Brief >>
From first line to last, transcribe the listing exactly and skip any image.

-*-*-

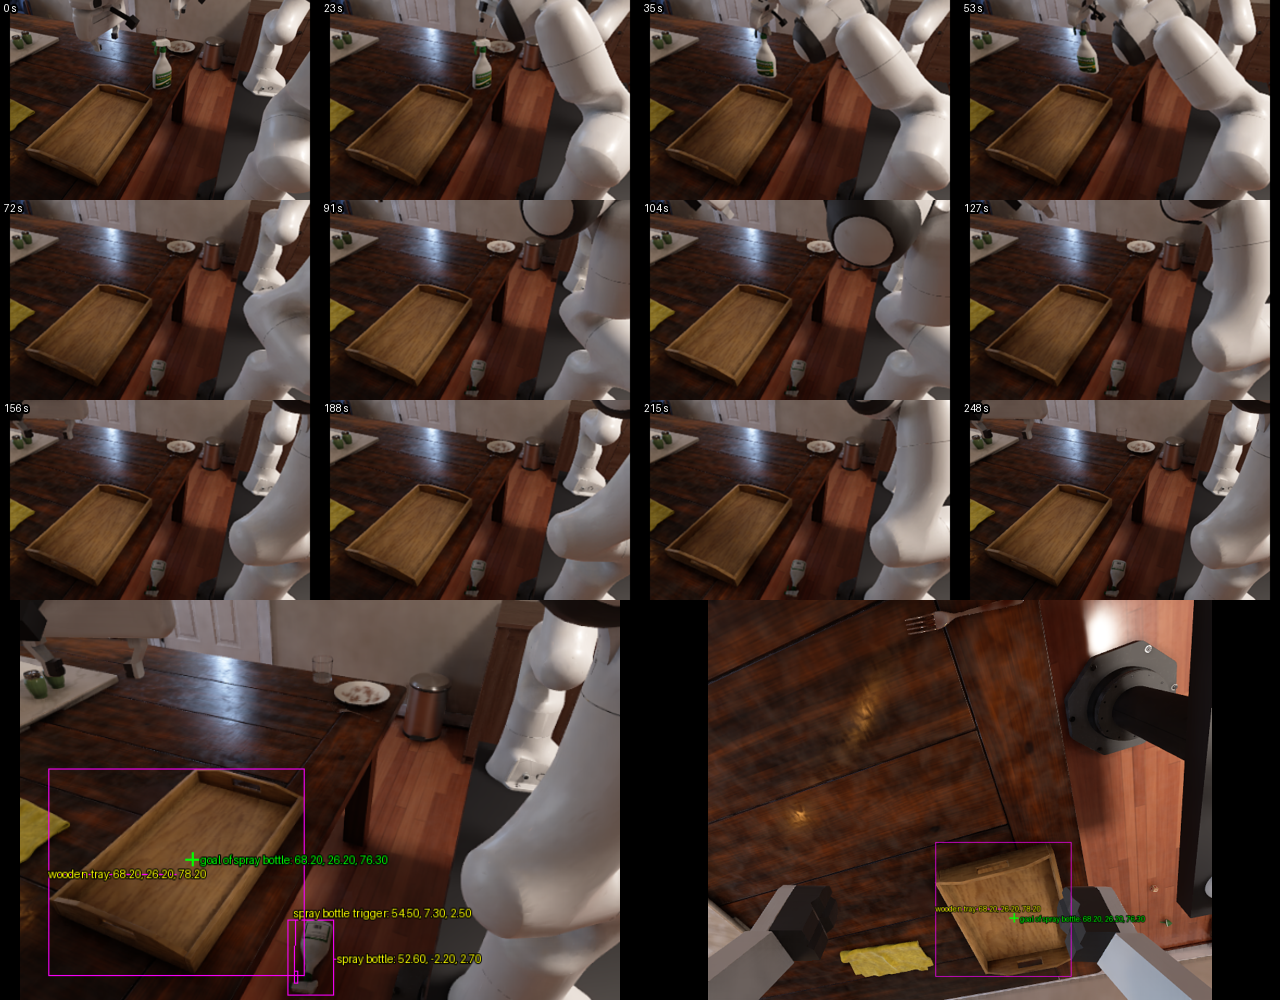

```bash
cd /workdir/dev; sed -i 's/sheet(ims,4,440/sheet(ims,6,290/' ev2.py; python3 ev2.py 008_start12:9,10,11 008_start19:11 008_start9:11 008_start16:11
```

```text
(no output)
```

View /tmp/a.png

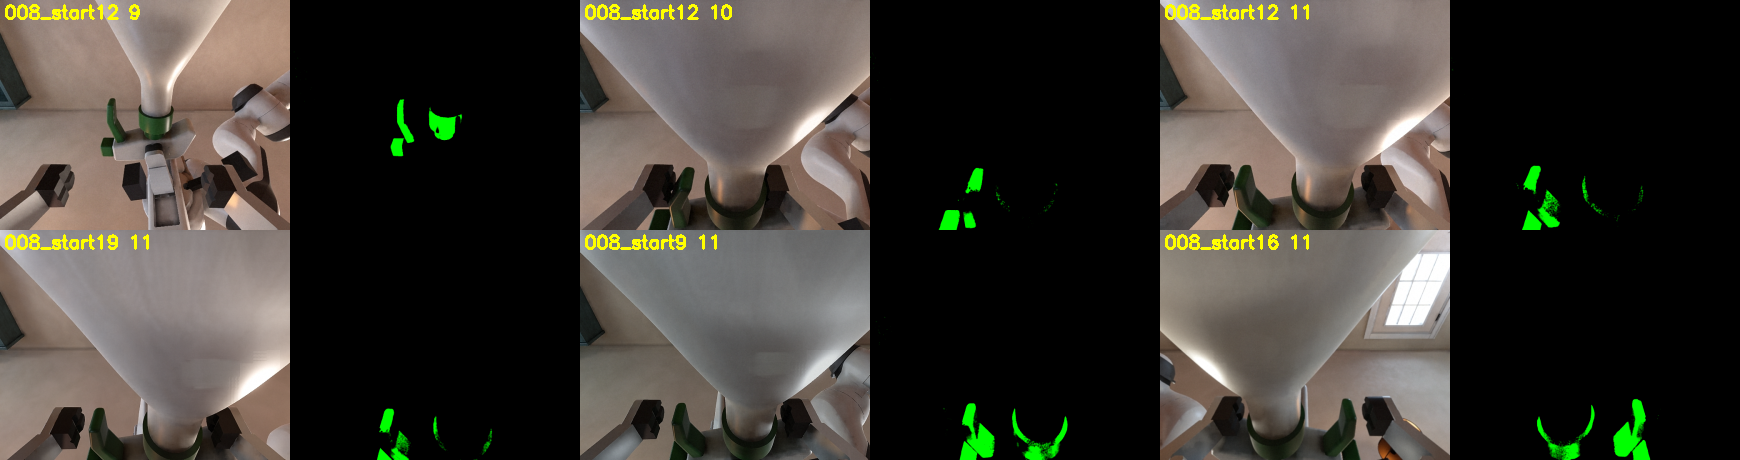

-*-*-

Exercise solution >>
```bash
cd /workdir/dev; sed -i 's/sheet(ims,4,440/sheet(ims,6,290/' ev2.py; python3 ev2.py 008_start12:9,10,11 008_start19:11 008_start9:11 008_start16:11
```

```text
(no output)
```

View /tmp/a.png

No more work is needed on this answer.